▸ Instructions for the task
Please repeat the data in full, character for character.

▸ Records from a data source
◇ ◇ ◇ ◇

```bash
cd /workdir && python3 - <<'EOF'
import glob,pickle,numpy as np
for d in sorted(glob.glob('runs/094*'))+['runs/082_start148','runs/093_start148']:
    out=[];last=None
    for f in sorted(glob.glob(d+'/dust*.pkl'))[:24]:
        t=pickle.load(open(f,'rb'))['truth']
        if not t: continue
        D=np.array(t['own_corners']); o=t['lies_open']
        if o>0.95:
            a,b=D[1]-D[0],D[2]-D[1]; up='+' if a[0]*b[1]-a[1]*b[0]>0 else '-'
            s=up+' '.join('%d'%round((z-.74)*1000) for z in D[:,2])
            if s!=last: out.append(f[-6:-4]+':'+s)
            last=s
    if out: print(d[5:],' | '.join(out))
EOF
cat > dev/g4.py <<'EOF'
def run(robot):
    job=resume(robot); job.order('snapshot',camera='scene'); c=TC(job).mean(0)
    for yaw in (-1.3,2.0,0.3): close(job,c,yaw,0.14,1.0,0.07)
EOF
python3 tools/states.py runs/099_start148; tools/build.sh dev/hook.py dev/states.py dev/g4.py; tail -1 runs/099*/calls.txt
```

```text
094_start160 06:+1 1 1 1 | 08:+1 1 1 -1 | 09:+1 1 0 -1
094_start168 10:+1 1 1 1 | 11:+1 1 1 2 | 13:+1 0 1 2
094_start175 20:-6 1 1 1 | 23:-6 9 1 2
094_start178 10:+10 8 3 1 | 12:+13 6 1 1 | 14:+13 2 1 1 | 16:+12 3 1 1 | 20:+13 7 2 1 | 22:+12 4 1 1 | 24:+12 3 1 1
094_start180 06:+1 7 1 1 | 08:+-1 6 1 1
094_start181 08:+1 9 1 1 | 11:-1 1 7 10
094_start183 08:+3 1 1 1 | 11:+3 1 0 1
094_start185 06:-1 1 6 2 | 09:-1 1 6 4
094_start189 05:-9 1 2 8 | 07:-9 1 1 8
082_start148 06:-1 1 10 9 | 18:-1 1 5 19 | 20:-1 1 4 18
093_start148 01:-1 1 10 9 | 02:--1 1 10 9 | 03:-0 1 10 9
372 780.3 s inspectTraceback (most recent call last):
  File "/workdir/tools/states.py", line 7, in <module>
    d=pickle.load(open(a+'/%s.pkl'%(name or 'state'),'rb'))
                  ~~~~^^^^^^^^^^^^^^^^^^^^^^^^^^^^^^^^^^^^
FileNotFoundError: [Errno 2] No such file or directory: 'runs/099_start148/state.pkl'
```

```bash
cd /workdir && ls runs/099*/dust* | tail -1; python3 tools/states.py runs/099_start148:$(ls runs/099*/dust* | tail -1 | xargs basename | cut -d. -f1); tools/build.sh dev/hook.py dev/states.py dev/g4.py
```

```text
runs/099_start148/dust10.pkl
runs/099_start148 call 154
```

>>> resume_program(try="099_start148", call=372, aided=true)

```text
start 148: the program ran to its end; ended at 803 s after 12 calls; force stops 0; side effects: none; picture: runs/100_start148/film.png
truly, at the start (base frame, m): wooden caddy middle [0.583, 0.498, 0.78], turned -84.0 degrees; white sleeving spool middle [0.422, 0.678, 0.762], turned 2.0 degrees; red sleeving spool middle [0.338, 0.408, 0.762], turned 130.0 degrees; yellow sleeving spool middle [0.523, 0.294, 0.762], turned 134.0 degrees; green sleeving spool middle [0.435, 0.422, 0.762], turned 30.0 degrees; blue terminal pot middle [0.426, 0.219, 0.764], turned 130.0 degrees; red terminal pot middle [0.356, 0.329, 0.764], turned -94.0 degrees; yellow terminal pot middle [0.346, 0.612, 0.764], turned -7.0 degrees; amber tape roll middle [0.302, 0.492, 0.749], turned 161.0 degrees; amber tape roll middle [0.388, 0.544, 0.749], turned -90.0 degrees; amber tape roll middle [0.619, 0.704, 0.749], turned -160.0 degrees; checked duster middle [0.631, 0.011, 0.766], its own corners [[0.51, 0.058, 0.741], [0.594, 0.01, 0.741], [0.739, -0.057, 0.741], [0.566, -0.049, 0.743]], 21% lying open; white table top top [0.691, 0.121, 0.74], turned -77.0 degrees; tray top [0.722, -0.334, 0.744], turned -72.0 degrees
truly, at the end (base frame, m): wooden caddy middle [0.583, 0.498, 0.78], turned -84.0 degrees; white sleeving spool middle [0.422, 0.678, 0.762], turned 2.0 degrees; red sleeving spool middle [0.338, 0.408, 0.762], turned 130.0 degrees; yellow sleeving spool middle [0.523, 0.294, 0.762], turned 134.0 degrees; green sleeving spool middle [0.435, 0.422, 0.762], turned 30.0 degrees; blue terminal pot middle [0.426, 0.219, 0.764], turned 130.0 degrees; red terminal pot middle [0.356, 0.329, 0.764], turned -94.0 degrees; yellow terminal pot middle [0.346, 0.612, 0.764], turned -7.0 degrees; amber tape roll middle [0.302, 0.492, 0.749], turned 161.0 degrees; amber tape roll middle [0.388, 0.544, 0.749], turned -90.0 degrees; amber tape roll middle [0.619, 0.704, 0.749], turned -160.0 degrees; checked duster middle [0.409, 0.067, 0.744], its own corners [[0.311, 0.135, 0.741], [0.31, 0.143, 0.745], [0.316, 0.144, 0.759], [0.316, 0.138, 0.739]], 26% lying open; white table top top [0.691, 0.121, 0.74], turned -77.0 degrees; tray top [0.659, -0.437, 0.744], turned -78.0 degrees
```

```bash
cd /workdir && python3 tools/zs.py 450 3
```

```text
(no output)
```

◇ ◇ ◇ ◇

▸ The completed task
```bash
cd /workdir && python3 - <<'EOF'
import glob,pickle,numpy as np
for d in sorted(glob.glob('runs/094*'))+['runs/082_start148','runs/093_start148']:
    out=[];last=None
    for f in sorted(glob.glob(d+'/dust*.pkl'))[:24]:
        t=pickle.load(open(f,'rb'))['truth']
        if not t: continue
        D=np.array(t['own_corners']); o=t['lies_open']
        if o>0.95:
            a,b=D[1]-D[0],D[2]-D[1]; up='+' if a[0]*b[1]-a[1]*b[0]>0 else '-'
            s=up+' '.join('%d'%round((z-.74)*1000) for z in D[:,2])
            if s!=last: out.append(f[-6:-4]+':'+s)
            last=s
    if out: print(d[5:],' | '.join(out))
EOF
cat > dev/g4.py <<'EOF'
def run(robot):
    job=resume(robot); job.order('snapshot',camera='scene'); c=TC(job).mean(0)
    for yaw in (-1.3,2.0,0.3): close(job,c,yaw,0.14,1.0,0.07)
EOF
python3 tools/states.py runs/099_start148; tools/build.sh dev/hook.py dev/states.py dev/g4.py; tail -1 runs/099*/calls.txt
```

```text
094_start160 06:+1 1 1 1 | 08:+1 1 1 -1 | 09:+1 1 0 -1
094_start168 10:+1 1 1 1 | 11:+1 1 1 2 | 13:+1 0 1 2
094_start175 20:-6 1 1 1 | 23:-6 9 1 2
094_start178 10:+10 8 3 1 | 12:+13 6 1 1 | 14:+13 2 1 1 | 16:+12 3 1 1 | 20:+13 7 2 1 | 22:+12 4 1 1 | 24:+12 3 1 1
094_start180 06:+1 7 1 1 | 08:+-1 6 1 1
094_start181 08:+1 9 1 1 | 11:-1 1 7 10
094_start183 08:+3 1 1 1 | 11:+3 1 0 1
094_start185 06:-1 1 6 2 | 09:-1 1 6 4
094_start189 05:-9 1 2 8 | 07:-9 1 1 8
082_start148 06:-1 1 10 9 | 18:-1 1 5 19 | 20:-1 1 4 18
093_start148 01:-1 1 10 9 | 02:--1 1 10 9 | 03:-0 1 10 9
372 780.3 s inspectTraceback (most recent call last):
  File "/workdir/tools/states.py", line 7, in <module>
    d=pickle.load(open(a+'/%s.pkl'%(name or 'state'),'rb'))
                  ~~~~^^^^^^^^^^^^^^^^^^^^^^^^^^^^^^^^^^^^
FileNotFoundError: [Errno 2] No such file or directory: 'runs/099_start148/state.pkl'
```

```bash
cd /workdir && ls runs/099*/dust* | tail -1; python3 tools/states.py runs/099_start148:$(ls runs/099*/dust* | tail -1 | xargs basename | cut -d. -f1); tools/build.sh dev/hook.py dev/states.py dev/g4.py
```

```text
runs/099_start148/dust10.pkl
runs/099_start148 call 154
```

>>> resume_program(try="099_start148", call=372, aided=true)

```text
start 148: the program ran to its end; ended at 803 s after 12 calls; force stops 0; side effects: none; picture: runs/100_start148/film.png
truly, at the start (base frame, m): wooden caddy middle [0.583, 0.498, 0.78], turned -84.0 degrees; white sleeving spool middle [0.422, 0.678, 0.762], turned 2.0 degrees; red sleeving spool middle [0.338, 0.408, 0.762], turned 130.0 degrees; yellow sleeving spool middle [0.523, 0.294, 0.762], turned 134.0 degrees; green sleeving spool middle [0.435, 0.422, 0.762], turned 30.0 degrees; blue terminal pot middle [0.426, 0.219, 0.764], turned 130.0 degrees; red terminal pot middle [0.356, 0.329, 0.764], turned -94.0 degrees; yellow terminal pot middle [0.346, 0.612, 0.764], turned -7.0 degrees; amber tape roll middle [0.302, 0.492, 0.749], turned 161.0 degrees; amber tape roll middle [0.388, 0.544, 0.749], turned -90.0 degrees; amber tape roll middle [0.619, 0.704, 0.749], turned -160.0 degrees; checked duster middle [0.631, 0.011, 0.766], its own corners [[0.51, 0.058, 0.741], [0.594, 0.01, 0.741], [0.739, -0.057, 0.741], [0.566, -0.049, 0.743]], 21% lying open; white table top top [0.691, 0.121, 0.74], turned -77.0 degrees; tray top [0.722, -0.334, 0.744], turned -72.0 degrees
truly, at the end (base frame, m): wooden caddy middle [0.583, 0.498, 0.78], turned -84.0 degrees; white sleeving spool middle [0.422, 0.678, 0.762], turned 2.0 degrees; red sleeving spool middle [0.338, 0.408, 0.762], turned 130.0 degrees; yellow sleeving spool middle [0.523, 0.294, 0.762], turned 134.0 degrees; green sleeving spool middle [0.435, 0.422, 0.762], turned 30.0 degrees; blue terminal pot middle [0.426, 0.219, 0.764], turned 130.0 degrees; red terminal pot middle [0.356, 0.329, 0.764], turned -94.0 degrees; yellow terminal pot middle [0.346, 0.612, 0.764], turned -7.0 degrees; amber tape roll middle [0.302, 0.492, 0.749], turned 161.0 degrees; amber tape roll middle [0.388, 0.544, 0.749], turned -90.0 degrees; amber tape roll middle [0.619, 0.704, 0.749], turned -160.0 degrees; checked duster middle [0.409, 0.067, 0.744], its own corners [[0.311, 0.135, 0.741], [0.31, 0.143, 0.745], [0.316, 0.144, 0.759], [0.316, 0.138, 0.739]], 26% lying open; white table top top [0.691, 0.121, 0.74], turned -77.0 degrees; tray top [0.659, -0.437, 0.744], turned -78.0 degrees
```

```bash
cd /workdir && python3 tools/zs.py 450 3
```

```text
(no output)
```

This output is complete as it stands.